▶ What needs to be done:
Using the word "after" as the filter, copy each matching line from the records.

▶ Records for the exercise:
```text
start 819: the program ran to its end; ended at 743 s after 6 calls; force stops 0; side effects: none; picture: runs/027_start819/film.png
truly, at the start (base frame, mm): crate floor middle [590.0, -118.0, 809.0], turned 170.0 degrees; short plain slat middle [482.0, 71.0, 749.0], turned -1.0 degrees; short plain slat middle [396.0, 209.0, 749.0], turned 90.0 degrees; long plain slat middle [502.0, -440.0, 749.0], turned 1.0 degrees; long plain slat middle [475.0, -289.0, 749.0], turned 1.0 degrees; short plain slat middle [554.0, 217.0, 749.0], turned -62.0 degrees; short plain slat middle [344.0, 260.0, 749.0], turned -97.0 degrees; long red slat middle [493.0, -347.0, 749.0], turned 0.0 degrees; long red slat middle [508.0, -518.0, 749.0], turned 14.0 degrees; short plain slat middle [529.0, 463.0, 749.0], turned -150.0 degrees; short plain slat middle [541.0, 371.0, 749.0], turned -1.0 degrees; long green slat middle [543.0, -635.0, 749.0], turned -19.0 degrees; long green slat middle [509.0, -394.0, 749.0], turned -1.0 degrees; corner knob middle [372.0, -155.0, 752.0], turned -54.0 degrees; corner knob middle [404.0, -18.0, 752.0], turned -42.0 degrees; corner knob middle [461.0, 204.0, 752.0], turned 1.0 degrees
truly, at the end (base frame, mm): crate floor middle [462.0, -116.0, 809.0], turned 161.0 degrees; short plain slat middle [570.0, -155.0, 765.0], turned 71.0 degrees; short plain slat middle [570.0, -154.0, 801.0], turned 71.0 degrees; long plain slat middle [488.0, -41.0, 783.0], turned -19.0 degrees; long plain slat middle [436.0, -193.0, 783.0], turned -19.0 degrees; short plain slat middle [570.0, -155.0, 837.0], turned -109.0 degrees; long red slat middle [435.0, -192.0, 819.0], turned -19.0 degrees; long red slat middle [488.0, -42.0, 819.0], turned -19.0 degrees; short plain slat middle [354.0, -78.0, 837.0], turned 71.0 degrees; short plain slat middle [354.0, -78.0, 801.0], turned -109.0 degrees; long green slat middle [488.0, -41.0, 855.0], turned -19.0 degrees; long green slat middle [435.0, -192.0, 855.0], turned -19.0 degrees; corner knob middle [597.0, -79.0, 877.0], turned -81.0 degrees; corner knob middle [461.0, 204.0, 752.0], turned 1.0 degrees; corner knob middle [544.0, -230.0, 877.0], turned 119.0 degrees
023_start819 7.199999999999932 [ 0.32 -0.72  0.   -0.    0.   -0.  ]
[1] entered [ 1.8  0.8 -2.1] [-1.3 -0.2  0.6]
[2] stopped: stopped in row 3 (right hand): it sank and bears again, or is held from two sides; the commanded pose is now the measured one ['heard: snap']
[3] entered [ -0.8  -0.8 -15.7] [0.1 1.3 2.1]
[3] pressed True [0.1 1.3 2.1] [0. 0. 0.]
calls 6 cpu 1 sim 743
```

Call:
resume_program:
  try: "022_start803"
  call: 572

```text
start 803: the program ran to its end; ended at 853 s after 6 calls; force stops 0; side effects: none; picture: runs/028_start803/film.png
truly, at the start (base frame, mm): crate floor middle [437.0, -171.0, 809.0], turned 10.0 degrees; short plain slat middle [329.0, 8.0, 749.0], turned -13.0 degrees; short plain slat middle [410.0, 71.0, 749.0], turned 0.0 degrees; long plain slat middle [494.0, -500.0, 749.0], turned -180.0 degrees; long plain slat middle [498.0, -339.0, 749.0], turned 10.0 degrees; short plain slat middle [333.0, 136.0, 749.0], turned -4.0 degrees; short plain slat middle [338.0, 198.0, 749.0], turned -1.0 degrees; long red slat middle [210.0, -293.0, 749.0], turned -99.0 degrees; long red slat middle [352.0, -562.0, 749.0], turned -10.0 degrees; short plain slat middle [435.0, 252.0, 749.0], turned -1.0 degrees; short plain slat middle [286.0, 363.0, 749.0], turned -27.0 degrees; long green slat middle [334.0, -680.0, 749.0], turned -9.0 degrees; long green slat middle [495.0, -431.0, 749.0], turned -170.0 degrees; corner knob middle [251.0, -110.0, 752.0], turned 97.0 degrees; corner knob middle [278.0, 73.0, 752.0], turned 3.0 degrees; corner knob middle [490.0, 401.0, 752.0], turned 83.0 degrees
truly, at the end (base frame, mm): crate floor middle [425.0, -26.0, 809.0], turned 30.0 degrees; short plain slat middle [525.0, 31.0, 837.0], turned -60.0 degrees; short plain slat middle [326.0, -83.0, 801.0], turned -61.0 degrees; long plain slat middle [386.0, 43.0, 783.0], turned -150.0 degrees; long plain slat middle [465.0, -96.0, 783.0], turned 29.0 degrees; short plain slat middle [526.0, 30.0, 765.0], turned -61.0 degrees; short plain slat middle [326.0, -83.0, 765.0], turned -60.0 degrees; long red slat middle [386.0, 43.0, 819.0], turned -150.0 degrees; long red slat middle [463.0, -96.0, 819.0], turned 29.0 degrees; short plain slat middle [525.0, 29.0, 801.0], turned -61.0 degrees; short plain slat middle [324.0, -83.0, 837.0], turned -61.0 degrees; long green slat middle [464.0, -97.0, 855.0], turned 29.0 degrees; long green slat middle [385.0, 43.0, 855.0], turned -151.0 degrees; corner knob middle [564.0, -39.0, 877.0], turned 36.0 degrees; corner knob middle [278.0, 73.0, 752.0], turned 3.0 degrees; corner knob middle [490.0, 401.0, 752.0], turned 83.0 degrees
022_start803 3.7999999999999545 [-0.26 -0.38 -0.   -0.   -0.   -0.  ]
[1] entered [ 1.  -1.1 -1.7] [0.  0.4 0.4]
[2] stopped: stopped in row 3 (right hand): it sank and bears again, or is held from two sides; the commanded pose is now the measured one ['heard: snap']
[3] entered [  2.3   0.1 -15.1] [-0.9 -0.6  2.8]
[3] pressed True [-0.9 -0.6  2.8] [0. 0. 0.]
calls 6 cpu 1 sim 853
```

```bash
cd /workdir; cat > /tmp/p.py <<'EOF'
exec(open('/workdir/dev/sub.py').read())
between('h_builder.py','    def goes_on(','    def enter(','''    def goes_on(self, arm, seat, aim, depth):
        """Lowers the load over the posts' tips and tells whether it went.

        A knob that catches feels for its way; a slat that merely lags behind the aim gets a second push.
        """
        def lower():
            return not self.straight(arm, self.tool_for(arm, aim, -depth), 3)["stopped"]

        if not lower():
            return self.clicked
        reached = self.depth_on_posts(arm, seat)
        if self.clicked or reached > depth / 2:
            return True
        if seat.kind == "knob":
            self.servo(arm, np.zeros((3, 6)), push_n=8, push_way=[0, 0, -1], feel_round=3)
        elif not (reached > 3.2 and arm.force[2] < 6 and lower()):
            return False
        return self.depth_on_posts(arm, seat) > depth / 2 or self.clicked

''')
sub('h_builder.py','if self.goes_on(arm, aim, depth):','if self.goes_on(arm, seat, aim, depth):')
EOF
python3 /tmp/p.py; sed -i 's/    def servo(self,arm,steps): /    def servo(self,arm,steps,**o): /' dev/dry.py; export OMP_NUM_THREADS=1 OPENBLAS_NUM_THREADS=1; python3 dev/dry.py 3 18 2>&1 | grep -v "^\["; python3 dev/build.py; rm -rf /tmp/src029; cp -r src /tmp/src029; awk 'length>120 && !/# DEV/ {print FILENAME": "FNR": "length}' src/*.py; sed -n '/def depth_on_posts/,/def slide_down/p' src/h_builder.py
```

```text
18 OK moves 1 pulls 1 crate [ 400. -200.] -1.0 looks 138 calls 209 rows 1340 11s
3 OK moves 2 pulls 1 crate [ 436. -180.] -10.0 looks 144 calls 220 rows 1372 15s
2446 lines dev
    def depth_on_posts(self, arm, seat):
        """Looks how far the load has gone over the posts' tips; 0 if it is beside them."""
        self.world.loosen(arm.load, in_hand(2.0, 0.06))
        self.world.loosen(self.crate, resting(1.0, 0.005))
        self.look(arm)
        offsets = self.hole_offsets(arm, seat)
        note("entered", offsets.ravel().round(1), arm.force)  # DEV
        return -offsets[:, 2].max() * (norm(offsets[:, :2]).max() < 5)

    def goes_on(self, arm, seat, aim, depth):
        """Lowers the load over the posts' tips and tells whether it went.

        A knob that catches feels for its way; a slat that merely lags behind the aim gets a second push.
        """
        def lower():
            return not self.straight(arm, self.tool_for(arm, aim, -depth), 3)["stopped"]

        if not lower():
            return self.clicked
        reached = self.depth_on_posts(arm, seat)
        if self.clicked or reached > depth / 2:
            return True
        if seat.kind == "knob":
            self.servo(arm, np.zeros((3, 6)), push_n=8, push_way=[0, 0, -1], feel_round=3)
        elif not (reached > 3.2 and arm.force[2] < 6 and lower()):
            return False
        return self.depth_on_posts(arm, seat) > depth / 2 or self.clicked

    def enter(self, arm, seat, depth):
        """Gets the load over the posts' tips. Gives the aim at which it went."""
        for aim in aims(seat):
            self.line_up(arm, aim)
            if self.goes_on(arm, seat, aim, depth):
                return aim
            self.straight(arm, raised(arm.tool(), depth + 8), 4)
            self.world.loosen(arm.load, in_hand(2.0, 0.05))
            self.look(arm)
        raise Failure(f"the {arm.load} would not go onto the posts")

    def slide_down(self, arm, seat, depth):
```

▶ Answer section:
start 819: the program ran to its end; ended at 743 s after 6 calls; force stops 0; side effects: none; picture: runs/027_start819/film.png
start 803: the program ran to its end; ended at 853 s after 6 calls; force stops 0; side effects: none; picture: runs/028_start803/film.png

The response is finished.